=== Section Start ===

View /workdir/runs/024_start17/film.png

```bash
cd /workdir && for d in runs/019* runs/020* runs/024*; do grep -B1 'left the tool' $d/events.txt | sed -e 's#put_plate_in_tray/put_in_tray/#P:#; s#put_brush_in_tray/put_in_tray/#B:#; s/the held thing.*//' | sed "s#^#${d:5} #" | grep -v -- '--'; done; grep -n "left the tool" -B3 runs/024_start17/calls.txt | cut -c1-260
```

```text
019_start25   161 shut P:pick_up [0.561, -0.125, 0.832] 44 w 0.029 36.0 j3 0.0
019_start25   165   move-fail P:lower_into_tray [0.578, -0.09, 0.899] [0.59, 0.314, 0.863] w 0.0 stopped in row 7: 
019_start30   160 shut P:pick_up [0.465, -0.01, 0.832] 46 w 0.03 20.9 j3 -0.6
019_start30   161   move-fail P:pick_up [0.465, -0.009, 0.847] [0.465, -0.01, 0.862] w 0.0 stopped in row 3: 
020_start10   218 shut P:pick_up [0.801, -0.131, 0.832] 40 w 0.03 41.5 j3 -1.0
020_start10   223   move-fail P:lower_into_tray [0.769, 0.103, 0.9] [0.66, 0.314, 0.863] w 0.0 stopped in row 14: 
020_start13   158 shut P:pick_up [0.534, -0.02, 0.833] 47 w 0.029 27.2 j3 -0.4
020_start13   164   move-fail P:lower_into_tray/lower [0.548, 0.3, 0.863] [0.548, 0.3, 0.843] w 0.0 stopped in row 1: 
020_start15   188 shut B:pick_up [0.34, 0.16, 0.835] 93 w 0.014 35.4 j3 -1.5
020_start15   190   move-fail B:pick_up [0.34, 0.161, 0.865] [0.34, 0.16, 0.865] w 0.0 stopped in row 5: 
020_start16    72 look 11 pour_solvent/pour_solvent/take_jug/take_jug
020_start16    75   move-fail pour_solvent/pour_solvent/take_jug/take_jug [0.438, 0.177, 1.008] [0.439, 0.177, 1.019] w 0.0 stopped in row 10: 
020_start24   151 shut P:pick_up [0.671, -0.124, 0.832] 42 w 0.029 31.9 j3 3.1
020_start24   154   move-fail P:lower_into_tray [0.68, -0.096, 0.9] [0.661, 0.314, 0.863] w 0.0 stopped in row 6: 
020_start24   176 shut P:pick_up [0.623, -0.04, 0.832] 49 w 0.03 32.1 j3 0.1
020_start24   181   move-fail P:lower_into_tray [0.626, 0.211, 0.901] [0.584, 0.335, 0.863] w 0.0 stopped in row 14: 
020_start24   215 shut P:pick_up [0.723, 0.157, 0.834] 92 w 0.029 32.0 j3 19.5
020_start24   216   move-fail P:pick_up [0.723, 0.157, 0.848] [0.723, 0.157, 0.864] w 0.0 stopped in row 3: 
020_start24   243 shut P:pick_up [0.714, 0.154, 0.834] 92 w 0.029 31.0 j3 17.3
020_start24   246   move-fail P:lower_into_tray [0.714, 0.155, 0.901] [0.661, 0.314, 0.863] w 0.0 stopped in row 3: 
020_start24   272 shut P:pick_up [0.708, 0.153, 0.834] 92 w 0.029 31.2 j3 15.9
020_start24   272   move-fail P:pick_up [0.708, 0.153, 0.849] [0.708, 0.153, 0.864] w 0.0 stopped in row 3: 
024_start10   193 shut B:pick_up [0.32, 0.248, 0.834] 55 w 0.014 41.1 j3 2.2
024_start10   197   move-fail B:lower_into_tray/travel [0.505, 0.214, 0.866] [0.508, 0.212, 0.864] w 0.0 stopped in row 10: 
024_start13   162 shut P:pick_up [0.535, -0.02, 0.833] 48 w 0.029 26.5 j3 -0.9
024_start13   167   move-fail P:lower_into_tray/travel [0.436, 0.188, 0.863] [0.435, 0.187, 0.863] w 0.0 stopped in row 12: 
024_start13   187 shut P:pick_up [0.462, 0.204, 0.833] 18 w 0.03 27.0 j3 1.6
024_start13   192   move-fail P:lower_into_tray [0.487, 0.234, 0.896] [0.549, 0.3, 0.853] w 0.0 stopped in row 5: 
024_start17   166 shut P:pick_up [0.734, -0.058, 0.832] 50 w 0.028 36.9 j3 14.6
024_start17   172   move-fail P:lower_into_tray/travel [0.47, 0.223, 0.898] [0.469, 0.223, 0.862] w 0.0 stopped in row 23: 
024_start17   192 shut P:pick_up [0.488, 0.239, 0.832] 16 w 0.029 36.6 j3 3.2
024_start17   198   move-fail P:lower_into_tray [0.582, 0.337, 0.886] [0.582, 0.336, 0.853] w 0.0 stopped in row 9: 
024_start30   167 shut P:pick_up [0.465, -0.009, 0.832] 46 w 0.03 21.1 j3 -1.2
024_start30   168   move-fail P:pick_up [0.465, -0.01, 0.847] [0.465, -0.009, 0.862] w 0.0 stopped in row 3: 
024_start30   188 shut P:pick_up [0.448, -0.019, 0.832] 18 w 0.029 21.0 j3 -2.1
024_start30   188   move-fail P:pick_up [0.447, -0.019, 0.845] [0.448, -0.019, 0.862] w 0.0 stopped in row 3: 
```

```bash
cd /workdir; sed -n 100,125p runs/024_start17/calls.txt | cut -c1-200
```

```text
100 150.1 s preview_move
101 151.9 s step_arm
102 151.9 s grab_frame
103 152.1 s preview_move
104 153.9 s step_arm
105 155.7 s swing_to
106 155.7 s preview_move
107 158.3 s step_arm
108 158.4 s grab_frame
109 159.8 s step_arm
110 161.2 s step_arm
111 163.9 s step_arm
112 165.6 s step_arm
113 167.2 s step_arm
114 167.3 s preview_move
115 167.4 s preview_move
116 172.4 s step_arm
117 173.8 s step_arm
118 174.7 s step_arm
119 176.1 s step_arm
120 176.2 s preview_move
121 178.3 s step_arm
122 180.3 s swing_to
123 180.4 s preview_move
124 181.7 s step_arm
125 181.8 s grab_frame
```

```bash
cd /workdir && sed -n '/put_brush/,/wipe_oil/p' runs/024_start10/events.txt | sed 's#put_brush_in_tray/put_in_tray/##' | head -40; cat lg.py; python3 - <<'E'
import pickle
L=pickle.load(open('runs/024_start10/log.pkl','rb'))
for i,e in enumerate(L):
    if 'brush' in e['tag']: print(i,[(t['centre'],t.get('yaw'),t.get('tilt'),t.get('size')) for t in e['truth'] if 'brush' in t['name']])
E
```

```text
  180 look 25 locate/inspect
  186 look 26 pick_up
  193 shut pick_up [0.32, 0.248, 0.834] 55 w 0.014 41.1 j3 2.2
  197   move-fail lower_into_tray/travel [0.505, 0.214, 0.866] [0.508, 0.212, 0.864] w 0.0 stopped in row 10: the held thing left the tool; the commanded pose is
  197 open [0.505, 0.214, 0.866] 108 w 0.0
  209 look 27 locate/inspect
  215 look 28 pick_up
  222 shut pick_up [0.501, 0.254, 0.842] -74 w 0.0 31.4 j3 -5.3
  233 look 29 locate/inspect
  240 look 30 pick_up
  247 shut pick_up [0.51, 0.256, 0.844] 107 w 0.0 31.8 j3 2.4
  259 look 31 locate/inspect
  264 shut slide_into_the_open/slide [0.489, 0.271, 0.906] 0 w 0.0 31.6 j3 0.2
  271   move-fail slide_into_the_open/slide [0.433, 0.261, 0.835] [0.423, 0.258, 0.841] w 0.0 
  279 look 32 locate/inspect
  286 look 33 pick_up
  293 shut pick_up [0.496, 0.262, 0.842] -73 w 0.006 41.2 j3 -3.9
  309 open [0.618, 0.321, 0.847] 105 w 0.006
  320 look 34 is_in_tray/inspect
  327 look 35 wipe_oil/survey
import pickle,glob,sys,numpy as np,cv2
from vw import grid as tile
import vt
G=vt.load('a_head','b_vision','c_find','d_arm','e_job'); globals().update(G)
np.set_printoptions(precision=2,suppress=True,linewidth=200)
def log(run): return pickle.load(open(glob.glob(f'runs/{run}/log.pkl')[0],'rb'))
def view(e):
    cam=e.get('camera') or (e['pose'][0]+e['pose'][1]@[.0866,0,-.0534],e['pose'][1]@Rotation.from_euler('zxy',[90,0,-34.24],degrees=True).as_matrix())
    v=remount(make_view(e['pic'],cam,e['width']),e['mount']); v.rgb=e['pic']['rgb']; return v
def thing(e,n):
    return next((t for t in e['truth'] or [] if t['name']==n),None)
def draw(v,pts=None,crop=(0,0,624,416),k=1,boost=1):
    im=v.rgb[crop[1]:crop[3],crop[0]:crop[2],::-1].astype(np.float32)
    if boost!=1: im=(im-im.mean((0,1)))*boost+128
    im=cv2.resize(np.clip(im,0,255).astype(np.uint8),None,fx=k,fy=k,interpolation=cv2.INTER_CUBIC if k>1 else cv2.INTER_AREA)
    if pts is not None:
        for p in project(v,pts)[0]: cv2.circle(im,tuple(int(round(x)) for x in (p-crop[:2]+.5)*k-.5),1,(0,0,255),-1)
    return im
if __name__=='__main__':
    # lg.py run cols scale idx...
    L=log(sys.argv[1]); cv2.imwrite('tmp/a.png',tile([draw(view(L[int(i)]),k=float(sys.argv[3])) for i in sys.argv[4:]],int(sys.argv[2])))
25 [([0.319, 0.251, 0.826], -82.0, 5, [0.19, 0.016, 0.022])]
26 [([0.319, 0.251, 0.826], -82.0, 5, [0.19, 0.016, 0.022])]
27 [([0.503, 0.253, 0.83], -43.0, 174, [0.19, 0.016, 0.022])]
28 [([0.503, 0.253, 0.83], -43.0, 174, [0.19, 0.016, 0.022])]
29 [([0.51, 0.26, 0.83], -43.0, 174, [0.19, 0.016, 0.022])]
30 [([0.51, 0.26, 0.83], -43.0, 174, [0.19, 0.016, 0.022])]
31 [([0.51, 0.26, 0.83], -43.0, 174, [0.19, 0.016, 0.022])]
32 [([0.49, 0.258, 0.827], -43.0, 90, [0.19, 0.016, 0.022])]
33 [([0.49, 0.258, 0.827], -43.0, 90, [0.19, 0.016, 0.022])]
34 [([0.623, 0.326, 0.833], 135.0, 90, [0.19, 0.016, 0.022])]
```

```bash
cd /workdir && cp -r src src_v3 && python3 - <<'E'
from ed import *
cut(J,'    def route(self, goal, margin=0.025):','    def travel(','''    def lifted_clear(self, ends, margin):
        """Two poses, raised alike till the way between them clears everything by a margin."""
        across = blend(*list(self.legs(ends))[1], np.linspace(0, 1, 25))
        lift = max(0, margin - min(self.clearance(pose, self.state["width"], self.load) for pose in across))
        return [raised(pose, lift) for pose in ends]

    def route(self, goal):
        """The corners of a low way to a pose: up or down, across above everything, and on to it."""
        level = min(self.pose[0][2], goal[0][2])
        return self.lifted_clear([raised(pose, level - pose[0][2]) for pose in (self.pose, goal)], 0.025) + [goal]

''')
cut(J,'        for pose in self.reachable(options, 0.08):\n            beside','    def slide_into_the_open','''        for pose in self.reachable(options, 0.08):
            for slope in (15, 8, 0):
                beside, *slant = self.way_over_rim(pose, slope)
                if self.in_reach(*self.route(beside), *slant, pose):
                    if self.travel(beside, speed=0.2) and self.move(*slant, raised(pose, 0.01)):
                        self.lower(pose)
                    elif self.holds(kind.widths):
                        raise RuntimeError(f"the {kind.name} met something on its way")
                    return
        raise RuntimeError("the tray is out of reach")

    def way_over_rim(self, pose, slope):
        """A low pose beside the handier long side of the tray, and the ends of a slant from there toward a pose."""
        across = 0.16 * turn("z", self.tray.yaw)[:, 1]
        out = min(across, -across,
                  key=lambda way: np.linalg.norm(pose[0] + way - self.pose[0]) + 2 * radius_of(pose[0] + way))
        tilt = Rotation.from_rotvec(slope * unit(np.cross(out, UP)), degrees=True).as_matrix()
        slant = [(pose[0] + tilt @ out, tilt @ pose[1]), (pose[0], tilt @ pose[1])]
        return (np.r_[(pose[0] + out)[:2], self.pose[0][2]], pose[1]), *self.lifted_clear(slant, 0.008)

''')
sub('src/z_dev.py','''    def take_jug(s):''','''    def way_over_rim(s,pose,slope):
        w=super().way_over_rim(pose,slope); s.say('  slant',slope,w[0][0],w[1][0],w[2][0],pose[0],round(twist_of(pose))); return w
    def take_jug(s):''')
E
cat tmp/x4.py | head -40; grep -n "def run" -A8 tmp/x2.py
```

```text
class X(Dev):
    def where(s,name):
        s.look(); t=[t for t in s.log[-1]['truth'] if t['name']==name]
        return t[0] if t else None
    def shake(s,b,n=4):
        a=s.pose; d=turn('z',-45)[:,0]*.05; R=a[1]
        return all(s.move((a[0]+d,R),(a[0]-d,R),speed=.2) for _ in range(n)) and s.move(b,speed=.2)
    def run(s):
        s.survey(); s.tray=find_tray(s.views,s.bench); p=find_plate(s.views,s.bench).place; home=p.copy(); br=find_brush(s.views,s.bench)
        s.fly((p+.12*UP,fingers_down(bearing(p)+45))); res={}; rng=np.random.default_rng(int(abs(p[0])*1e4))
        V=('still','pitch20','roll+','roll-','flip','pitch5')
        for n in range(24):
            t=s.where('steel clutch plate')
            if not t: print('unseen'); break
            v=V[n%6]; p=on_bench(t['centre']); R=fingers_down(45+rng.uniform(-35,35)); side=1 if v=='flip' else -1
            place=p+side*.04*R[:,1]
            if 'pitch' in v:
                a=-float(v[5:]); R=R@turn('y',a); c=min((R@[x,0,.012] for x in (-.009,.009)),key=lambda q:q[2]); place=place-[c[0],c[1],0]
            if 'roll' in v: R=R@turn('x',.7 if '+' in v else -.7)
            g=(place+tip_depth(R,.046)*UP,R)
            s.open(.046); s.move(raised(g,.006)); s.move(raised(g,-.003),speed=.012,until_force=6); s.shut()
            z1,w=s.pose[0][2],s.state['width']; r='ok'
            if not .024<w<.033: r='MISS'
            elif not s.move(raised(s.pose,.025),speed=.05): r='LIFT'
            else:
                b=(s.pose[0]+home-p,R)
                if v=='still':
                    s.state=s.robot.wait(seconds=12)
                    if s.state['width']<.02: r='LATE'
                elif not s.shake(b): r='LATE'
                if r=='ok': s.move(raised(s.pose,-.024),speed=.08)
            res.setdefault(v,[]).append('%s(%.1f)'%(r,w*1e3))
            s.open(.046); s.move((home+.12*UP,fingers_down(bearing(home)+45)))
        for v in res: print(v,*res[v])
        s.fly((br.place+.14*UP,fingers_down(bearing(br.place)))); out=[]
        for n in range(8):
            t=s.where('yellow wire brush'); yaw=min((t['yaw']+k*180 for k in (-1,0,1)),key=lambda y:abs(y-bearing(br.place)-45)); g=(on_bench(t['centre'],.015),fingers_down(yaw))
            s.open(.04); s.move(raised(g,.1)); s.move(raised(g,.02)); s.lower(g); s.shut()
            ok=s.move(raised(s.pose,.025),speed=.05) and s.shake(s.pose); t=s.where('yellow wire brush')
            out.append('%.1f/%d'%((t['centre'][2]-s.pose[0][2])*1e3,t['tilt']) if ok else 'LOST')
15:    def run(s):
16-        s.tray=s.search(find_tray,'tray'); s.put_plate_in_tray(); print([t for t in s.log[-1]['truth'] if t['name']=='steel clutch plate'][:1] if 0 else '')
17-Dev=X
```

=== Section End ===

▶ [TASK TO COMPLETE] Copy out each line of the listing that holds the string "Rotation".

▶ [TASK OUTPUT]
    cam=e.get('camera') or (e['pose'][0]+e['pose'][1]@[.0866,0,-.0534],e['pose'][1]@Rotation.from_euler('zxy',[90,0,-34.24],degrees=True).as_matrix())
        tilt = Rotation.from_rotvec(slope * unit(np.cross(out, UP)), degrees=True).as_matrix()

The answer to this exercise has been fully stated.